So what if, instead of spinning a new story from whole cloth, we looked towards some existing intellectual property? What if we could use AI to help generate new sci-fi stories? And not just generate them not for any old show, but for the iconic British television show Doctor Who? How exactly might that look?
We've got the answer in this very report.

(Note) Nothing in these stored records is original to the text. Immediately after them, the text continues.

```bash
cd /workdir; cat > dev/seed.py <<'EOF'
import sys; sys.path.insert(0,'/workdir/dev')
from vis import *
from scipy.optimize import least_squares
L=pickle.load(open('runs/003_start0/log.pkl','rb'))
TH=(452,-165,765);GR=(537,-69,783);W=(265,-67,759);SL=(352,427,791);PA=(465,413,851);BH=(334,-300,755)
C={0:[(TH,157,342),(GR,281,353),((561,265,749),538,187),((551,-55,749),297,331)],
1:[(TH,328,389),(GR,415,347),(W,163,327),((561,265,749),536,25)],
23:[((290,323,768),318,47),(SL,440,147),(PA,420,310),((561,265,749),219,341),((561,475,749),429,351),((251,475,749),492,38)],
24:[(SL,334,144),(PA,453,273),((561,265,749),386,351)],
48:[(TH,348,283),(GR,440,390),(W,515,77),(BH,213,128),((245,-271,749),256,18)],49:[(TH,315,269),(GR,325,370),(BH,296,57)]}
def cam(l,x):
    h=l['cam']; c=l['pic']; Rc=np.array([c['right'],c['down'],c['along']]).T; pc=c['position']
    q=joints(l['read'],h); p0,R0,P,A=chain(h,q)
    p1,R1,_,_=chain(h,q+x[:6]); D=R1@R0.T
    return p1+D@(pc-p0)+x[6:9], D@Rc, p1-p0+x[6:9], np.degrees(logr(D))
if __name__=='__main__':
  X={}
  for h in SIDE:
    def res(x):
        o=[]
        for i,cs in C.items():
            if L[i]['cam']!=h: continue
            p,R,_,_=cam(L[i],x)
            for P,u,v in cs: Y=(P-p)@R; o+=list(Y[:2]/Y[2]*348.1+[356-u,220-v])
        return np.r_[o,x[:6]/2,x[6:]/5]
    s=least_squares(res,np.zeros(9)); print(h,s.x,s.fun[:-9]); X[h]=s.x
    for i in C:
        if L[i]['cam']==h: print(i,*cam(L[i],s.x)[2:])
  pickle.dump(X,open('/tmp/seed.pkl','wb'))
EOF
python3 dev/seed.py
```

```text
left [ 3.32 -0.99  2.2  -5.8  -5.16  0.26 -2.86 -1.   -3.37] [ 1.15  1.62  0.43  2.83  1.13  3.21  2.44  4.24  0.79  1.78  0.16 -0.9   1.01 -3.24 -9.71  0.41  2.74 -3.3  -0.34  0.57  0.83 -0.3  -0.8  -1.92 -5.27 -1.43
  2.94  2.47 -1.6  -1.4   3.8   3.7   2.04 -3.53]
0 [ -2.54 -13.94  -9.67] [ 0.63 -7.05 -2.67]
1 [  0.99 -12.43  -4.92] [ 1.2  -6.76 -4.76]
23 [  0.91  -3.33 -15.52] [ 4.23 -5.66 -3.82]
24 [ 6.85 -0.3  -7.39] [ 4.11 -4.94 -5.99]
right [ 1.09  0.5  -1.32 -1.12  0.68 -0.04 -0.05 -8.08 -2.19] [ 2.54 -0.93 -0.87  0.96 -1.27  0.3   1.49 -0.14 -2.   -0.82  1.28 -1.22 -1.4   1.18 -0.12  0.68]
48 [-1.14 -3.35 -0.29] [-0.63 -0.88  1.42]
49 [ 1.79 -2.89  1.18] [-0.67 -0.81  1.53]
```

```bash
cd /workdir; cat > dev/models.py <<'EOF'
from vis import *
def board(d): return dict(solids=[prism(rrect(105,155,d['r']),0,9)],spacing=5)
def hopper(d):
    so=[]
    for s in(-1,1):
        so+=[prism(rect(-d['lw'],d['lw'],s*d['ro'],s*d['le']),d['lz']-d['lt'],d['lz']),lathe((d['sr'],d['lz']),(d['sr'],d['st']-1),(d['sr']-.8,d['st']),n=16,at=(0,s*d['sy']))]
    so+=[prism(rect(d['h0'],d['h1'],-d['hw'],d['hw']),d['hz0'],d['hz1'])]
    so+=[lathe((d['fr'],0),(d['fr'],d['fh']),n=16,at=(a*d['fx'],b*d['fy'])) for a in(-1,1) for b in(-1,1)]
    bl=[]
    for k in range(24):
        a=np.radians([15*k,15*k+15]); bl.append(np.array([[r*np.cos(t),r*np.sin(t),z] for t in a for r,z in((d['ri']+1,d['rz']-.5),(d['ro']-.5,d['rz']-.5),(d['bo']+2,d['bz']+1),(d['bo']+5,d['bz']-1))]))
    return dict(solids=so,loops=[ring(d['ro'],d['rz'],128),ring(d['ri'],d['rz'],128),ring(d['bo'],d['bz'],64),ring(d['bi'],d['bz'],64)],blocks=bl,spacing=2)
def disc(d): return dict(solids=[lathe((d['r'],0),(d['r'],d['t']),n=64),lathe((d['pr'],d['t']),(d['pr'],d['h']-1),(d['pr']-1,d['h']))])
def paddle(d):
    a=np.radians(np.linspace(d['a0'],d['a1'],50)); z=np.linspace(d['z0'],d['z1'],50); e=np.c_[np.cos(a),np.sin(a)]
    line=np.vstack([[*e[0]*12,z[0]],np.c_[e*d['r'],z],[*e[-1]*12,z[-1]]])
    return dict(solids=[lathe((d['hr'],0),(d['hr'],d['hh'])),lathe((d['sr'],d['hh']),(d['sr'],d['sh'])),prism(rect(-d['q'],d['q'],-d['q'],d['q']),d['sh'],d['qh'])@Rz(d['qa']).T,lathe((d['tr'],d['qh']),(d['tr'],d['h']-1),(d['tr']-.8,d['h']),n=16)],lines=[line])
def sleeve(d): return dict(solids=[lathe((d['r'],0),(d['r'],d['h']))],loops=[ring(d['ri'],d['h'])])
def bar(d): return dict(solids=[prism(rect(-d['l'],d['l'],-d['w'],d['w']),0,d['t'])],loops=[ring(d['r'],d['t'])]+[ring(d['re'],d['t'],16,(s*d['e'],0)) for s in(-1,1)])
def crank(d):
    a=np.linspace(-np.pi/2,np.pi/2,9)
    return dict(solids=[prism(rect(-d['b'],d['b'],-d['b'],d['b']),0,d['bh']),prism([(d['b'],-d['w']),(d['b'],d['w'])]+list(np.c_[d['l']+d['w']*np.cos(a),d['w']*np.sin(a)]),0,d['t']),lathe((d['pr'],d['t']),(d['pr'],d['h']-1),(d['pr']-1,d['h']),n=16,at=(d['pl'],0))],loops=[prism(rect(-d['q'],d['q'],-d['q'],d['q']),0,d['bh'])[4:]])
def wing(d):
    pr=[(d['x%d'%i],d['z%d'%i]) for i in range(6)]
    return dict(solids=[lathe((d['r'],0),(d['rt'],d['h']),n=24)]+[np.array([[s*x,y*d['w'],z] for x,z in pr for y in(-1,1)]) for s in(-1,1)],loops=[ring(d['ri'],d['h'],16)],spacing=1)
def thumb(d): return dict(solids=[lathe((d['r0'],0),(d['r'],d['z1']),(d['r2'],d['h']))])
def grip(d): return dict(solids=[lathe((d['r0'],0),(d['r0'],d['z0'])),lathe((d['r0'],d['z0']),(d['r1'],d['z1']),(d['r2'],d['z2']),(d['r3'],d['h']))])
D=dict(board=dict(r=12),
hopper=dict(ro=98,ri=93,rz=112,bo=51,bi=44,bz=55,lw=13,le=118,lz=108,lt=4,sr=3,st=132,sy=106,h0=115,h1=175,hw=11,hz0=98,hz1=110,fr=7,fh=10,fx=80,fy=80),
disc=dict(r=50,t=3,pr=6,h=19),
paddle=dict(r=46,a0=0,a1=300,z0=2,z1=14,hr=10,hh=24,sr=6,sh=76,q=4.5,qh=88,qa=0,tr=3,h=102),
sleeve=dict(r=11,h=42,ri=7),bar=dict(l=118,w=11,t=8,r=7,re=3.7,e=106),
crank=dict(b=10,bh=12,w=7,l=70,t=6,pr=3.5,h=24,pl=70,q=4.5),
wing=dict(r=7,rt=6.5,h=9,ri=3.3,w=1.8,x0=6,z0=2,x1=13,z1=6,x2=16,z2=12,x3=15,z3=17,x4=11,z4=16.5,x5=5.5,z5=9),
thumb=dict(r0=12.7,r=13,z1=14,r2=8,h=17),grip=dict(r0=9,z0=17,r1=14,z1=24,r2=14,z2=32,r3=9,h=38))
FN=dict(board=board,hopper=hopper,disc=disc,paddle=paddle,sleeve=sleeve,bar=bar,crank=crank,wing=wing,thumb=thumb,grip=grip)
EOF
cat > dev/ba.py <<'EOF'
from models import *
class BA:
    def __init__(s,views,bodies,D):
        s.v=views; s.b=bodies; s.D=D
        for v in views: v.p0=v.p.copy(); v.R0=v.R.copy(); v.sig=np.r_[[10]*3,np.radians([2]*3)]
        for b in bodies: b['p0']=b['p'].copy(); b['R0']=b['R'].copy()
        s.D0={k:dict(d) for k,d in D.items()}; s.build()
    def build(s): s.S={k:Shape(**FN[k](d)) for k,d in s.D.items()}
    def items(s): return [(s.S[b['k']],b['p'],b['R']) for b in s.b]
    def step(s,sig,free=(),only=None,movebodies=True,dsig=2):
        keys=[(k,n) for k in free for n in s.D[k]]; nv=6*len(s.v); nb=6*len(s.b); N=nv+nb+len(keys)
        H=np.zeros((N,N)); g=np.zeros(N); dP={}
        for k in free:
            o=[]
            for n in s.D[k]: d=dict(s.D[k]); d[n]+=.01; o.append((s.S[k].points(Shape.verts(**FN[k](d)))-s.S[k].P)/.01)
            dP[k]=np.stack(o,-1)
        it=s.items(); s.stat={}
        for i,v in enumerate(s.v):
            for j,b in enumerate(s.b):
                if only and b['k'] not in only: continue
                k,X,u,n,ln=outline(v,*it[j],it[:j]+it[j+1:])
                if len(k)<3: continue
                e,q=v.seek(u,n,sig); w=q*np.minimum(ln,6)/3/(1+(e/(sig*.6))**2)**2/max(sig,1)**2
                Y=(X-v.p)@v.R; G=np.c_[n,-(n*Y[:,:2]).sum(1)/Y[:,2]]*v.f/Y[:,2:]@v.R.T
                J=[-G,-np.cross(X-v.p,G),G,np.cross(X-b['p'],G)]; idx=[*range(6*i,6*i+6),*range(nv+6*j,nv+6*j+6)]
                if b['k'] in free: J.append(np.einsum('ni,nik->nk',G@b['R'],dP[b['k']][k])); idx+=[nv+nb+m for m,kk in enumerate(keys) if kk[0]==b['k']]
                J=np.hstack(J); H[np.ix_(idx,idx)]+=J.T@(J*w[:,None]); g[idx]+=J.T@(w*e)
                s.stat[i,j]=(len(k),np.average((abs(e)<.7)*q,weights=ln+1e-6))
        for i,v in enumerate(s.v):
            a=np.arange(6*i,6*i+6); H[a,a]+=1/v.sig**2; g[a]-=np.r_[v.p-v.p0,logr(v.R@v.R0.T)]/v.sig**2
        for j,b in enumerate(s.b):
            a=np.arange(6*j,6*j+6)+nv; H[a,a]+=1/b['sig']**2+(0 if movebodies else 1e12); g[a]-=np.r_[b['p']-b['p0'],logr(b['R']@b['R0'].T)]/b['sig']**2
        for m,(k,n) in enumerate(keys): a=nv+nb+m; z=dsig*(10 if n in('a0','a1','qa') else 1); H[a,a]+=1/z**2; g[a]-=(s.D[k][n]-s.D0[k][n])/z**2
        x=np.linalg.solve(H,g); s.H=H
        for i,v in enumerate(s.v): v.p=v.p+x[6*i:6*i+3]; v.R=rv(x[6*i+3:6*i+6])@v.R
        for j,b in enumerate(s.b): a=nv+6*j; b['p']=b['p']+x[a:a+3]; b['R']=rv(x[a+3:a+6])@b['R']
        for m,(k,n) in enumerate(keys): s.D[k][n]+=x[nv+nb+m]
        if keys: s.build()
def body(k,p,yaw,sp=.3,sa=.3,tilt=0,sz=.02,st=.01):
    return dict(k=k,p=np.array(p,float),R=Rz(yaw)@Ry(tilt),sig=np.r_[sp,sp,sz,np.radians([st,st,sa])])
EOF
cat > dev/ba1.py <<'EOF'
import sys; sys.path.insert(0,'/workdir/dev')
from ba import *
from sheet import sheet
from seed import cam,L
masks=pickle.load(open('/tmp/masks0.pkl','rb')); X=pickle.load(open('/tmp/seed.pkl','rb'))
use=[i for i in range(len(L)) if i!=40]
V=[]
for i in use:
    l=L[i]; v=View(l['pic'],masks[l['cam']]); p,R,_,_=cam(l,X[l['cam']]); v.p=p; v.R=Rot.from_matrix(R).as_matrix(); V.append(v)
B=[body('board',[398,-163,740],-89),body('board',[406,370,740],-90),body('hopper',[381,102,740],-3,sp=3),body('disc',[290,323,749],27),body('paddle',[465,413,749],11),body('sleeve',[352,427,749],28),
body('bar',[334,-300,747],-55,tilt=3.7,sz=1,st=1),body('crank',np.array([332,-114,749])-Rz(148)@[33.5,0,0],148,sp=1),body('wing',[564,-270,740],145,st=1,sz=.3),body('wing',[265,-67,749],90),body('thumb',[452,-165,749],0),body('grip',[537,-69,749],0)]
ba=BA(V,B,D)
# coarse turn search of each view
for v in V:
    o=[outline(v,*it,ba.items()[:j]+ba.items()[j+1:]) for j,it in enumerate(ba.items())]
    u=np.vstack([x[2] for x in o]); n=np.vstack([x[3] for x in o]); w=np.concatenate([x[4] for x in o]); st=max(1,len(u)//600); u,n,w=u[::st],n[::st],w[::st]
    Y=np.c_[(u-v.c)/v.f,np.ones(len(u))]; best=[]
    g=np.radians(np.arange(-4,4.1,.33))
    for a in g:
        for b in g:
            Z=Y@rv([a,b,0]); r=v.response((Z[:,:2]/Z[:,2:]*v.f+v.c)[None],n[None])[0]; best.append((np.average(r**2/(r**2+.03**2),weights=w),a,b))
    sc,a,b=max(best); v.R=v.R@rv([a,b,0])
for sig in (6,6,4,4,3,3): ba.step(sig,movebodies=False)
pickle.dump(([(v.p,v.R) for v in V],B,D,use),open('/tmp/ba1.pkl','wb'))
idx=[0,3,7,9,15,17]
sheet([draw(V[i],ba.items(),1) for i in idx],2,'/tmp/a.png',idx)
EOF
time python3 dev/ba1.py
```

Today, we're going to take OpenAI's awesome GPT-3 model for a spin and explore the training metrics, model predictions, and, importantly, some episode synopses the model's generated based on a scant 300 episode summaries. This is all part of our collaboration with the folks at OpenAI.
The particulars here are pretty simple, though we'll explain them a bit more below. The important thing to know up front is this: we're using OpenAI's APIs to fine-tune GPT-3 on those abovementioned Dr. Who synopses. You'll see how it worked later in the report, but we wanted to start with something fun:
During the course of this tutorial, we'll be tossing in a few pairs of Dr. Who episode summaries. One is real, one is generated by GPT-3 based on our fine-tune and a real episode title. We've obscured the answer so it feels a little bit more like a trivia question. In fact, let's start there, shall we?

Real or Fake: #1
Title: "The Dalek Invasion of Earth"
Option A) The Daleks are back, in the form of a deadly new breed of robot, determined to exterminate humanity and conquer the planet Earth. Led by the evil and despotic Thal, the Daleks have spread their evil empire across the galaxy, with their most powerful forces based on Earth. They are ready to pounce. The Doctor, Polly and Ben are all in their own way in the way of the Daleks and are in danger of being exterminated. With the TARDIS immobilised, the only hope of rescue seems to lie with the Doctor’s oldest and most deadly enemy, the Cybermen.
But can the Doctor overcome his hatred for the Cybermen and work with them to defeat the Daleks?
Option B) The TARDIS materialises beside the River Thames in the year 2167. The world to which they emerge, however, is eerily silent and signs of decay are rife. They soon discover that the streets are patrolled by zombie-like humans, flying saucer-like craft occupy the skies and that desperate rebels are hiding below ground in the disused Underground system. But worse is still to come! The Daleks, thought destroyed by the Doctor, have invaded and enslaved humanity, having first bombarded it with cosmic storms. Why have the Daleks chosen Earth in particular? What is the significance of the giant mine in Bedfordshire to which they are shipping human slaves?
And can the Doctor unite with the small band of resistance fighters to stop the Daleks before their plans wreck havoc with the Earth forever?
<--Open the toggle to see the answer
OpenAI & Weights & Biases
If you're new to either W&B or OpenAI, here's a quick primer on both:
Weights & Biases is the world's leading, developer-first MLOps platform. With just a few lines of code, you can instantly debug, compare, and reproduce your models – that means architecture, hyperparameters, git commits, model weights, GPU usage, datasets, and predictions. We're trusted by over a hundred thousand ML practitioners at some of the most innovative companies and research organizations around today, including OpenAI.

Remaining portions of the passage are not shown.